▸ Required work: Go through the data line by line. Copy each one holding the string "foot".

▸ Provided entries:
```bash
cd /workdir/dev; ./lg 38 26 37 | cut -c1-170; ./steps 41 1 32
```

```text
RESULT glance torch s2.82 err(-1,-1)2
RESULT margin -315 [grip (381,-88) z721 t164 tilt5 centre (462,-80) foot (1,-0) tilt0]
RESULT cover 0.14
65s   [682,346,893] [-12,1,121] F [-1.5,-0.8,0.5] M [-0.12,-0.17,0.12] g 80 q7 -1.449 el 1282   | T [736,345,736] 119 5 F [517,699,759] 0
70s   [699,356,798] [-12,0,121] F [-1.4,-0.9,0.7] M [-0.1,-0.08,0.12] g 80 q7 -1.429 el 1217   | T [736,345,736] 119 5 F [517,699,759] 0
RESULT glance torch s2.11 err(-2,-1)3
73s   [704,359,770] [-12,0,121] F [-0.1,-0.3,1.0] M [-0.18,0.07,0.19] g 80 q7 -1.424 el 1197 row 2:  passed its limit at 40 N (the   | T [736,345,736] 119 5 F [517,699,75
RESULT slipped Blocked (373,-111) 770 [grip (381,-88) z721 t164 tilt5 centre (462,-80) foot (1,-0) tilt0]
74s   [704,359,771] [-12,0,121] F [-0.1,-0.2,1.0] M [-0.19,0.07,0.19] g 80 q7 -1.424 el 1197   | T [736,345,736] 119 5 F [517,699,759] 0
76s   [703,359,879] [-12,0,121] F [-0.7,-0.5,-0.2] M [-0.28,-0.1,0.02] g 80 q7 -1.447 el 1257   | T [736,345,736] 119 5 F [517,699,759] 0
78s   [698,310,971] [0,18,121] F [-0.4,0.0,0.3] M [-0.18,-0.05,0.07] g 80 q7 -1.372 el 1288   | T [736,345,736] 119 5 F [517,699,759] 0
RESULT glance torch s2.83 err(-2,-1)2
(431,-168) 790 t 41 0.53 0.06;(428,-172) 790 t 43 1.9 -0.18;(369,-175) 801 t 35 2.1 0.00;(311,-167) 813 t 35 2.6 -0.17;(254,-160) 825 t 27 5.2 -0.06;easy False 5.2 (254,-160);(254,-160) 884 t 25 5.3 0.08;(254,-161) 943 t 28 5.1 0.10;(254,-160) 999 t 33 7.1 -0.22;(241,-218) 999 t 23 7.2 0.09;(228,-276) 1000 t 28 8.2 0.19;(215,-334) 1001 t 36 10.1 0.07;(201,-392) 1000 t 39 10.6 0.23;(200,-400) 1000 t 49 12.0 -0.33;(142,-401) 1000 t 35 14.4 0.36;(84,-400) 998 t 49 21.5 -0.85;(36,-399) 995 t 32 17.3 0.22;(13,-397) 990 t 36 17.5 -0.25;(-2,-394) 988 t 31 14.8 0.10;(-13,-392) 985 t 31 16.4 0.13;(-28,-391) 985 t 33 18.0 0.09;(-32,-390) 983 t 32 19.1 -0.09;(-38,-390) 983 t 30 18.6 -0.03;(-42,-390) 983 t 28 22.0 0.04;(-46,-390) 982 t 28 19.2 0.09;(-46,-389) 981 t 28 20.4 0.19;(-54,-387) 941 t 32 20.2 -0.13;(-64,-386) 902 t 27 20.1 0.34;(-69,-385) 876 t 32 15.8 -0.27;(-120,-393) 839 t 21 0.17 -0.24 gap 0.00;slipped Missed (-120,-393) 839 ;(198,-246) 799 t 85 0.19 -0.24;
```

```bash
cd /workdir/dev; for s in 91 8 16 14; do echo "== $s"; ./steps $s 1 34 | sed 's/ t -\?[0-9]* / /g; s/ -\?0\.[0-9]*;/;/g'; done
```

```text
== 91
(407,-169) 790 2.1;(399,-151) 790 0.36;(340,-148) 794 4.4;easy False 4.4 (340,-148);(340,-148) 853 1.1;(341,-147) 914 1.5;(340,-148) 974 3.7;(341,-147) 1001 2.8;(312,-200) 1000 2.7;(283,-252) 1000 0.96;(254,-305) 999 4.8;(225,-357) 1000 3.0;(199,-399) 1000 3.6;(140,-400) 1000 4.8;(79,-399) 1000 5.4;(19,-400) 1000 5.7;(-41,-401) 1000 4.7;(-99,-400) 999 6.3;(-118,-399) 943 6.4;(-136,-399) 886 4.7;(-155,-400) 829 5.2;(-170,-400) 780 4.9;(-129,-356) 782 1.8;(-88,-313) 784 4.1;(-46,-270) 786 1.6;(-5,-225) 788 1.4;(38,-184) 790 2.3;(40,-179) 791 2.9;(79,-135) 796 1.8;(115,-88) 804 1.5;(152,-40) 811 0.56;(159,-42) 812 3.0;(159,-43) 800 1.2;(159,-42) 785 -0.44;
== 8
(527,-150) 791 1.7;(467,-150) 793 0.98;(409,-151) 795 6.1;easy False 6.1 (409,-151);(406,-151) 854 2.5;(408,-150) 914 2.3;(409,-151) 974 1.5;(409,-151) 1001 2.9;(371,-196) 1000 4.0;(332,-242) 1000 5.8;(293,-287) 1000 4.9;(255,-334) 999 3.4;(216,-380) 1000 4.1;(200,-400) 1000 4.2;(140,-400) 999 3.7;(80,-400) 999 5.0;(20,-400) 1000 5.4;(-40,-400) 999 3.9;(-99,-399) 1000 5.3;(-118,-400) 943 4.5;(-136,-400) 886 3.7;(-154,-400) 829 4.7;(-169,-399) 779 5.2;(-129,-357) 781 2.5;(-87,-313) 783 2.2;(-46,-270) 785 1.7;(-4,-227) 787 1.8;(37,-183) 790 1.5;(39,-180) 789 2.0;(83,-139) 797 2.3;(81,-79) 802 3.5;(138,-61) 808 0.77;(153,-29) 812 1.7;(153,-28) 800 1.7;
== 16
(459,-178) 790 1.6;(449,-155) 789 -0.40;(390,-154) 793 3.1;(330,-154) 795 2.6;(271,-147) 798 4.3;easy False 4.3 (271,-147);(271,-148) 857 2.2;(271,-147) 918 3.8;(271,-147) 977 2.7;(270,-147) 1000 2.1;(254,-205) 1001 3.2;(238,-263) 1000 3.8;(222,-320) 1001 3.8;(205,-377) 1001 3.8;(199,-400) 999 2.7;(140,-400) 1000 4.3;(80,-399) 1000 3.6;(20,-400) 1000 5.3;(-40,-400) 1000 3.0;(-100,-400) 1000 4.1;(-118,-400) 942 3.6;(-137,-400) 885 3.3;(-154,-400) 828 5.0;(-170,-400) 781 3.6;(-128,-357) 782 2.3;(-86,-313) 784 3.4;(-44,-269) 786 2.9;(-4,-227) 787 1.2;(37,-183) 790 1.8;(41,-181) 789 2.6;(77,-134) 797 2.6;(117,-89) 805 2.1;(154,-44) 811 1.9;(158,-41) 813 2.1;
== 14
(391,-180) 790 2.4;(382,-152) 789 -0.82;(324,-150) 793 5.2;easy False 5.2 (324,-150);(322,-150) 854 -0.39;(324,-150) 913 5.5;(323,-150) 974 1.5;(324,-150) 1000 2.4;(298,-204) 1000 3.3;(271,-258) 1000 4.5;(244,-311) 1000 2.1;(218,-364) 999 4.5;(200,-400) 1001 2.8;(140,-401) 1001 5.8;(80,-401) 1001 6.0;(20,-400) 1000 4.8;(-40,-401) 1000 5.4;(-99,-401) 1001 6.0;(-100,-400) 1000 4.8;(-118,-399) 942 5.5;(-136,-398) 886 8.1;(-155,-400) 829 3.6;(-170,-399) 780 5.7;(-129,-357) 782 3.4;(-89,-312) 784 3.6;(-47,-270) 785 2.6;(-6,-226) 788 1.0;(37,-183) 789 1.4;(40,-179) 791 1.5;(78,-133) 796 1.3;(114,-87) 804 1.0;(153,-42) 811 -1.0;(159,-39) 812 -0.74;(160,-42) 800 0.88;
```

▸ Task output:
RESULT margin -315 [grip (381,-88) z721 t164 tilt5 centre (462,-80) foot (1,-0) tilt0]
RESULT slipped Blocked (373,-111) 770 [grip (381,-88) z721 t164 tilt5 centre (462,-80) foot (1,-0) tilt0]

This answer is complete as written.